Fotografie, installazioni e video per raccontare la crisi dei rifugiati e la sfida delle problematiche abitative nella mostra in corso al MoMA
Al mondo sono oltre 65 milioni i richiedenti asilo, rifugiati e sfollati interni, per i quali rifugio vuol dire fuga e costante movimento. Partendo da quest’idea Sean Anderson ha realizzato la mostra Insecurities: Tracing Displacement and Shelter visitabile fino al 22 gennaio al Museum of modern art (MoMA) di New York.
L’esposizione esplora i modi in cui l’architettura contemporanea e il design hanno declinato l’idea di rifugio a seguito dell’emergenza globale che ha coinvolto i rifugiati. I campi, una volta considerati insediamenti temporanei, sono infatti diventati posti nei quali indagare come i diritti umani s’intersechino con la creazione di città. La mostra espone progetti sviluppati nei campi profughi di tutto il mondo, dallo Sri Lanka all’Iraq fino a Lampedusa.

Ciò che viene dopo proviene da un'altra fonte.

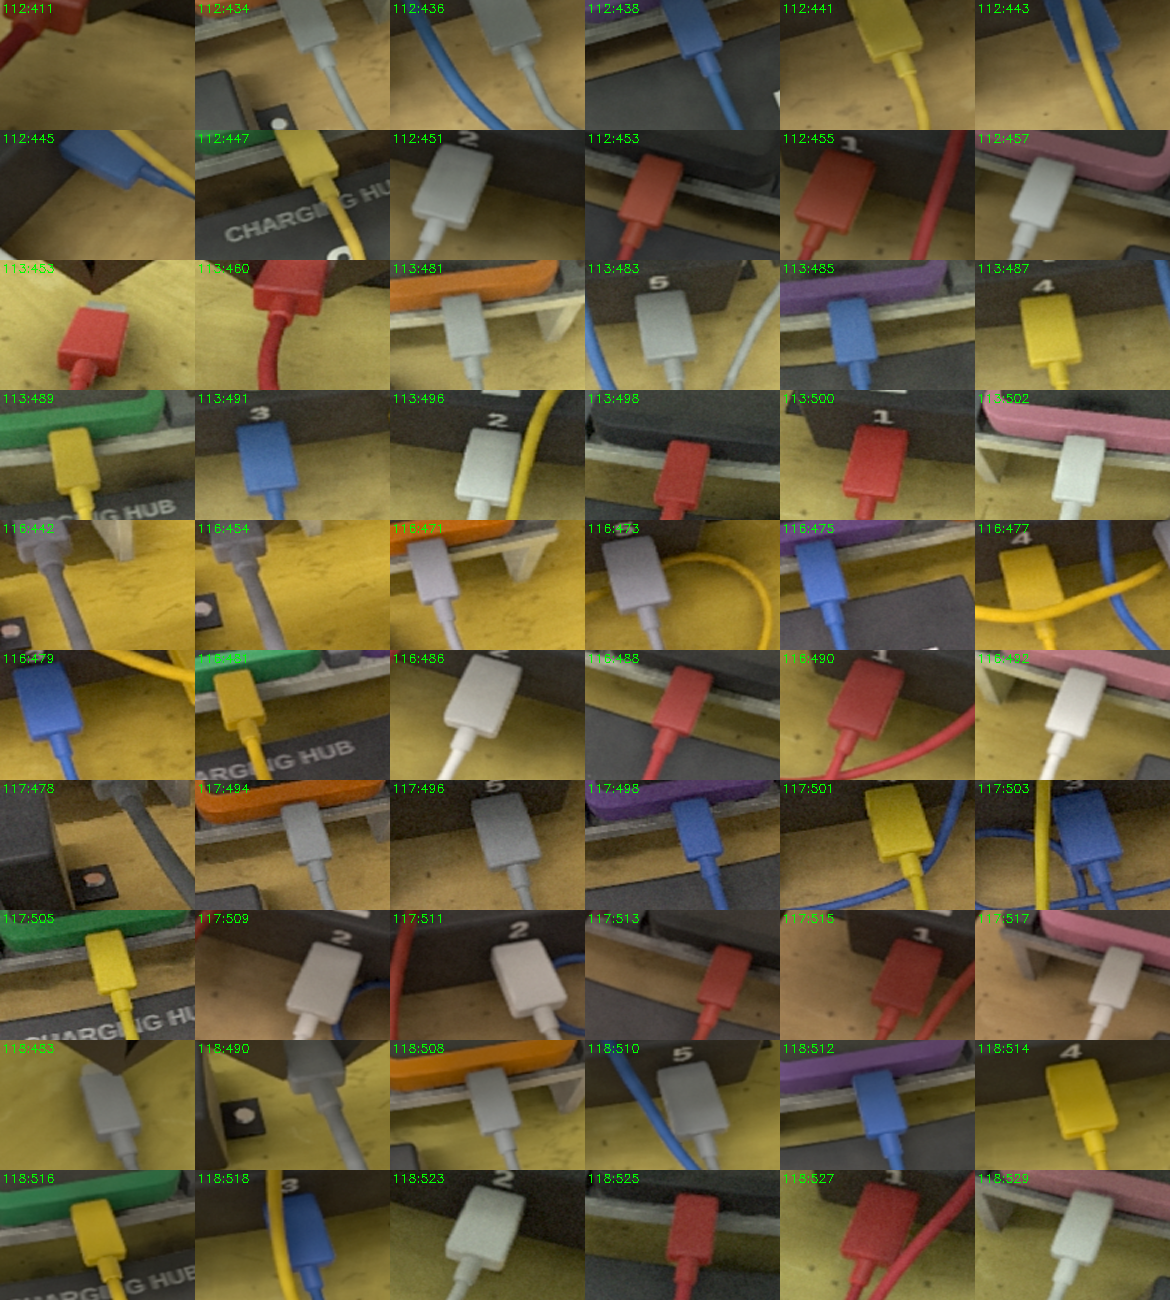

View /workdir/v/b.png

L’architettura transitoria come sfida per restare umani
I campi informali sono esempi di un’architettura transitoria e in continua trasformazione. Si tratta di luoghi nei quali s’incontrano differenti nazionalità, culture e religioni, costantemente alla ricerca di nuovi equilibri. I campi sono quindi interpretabili come piccole città in scala, sfida alla quale la mostra ha cercato di rispondere, pensando alle diverse esigenze degli abitanti dei campi, dalla scuola ai servizi sanitari.

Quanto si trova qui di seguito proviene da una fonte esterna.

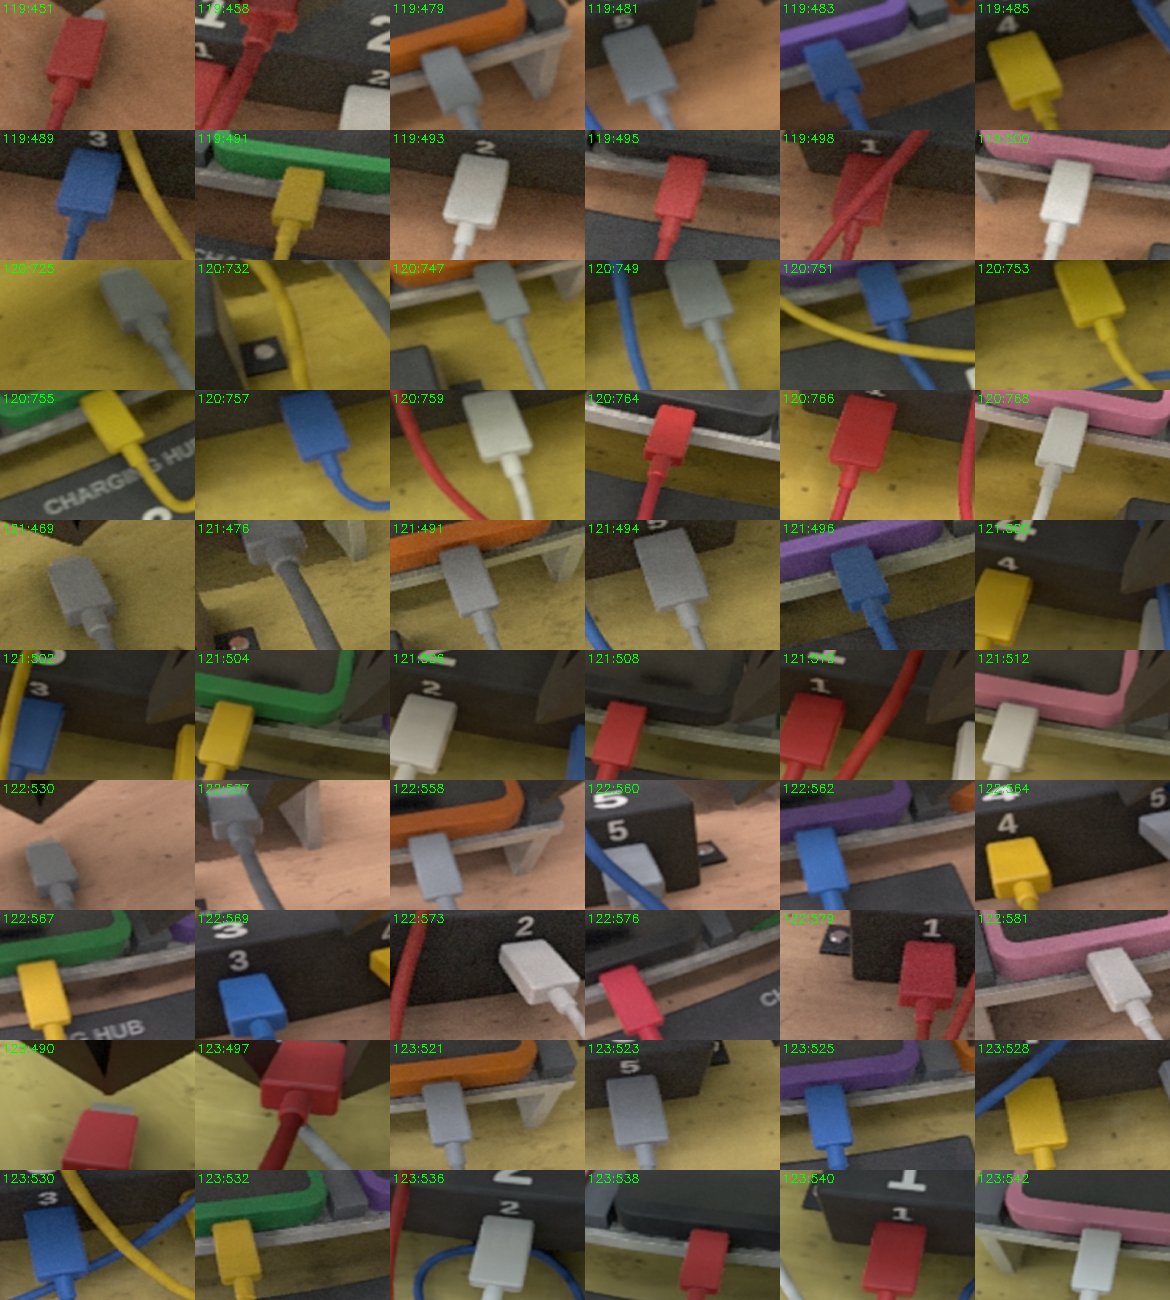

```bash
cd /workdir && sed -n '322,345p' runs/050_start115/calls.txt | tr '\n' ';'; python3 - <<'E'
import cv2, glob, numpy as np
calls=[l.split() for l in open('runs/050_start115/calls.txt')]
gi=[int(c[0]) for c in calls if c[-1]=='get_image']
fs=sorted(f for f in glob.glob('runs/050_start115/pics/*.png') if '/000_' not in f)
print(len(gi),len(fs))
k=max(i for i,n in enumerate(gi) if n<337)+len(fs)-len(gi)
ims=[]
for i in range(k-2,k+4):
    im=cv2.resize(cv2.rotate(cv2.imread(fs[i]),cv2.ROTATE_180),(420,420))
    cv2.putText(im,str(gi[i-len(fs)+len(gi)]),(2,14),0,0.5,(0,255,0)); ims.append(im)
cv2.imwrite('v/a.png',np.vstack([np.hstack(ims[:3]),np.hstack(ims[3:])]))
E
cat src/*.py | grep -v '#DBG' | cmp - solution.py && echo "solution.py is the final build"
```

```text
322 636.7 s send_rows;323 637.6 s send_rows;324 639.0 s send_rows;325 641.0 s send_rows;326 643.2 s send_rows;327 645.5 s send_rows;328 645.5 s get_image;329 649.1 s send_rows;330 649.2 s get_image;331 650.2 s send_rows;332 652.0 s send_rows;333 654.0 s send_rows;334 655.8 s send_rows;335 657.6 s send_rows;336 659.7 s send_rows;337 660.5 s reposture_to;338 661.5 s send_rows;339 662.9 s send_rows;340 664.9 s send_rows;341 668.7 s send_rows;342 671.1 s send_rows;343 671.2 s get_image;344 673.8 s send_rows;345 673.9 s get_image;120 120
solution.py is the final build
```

In quest’ottica, fotografie, installazioni e video che compongono l’esposizione al MoMA sono uno punto di partenza di analisi e riflessione, perché, secondo Andersen «l’architettura e il design sono la cartina tornasole che testa la nostra identità, il nostro essere umani».
La mostra è parte della serie di progetti del MoMA “Citizens and Borders” relativi ai lavori che offrono, nella collezione, una prospettiva critica delle storie di migrazione, territorio e trasferimenti.
La foto in evidenza è di Brendan Bannon. Ifo 2, Dadaab Refugee Camp. 2011.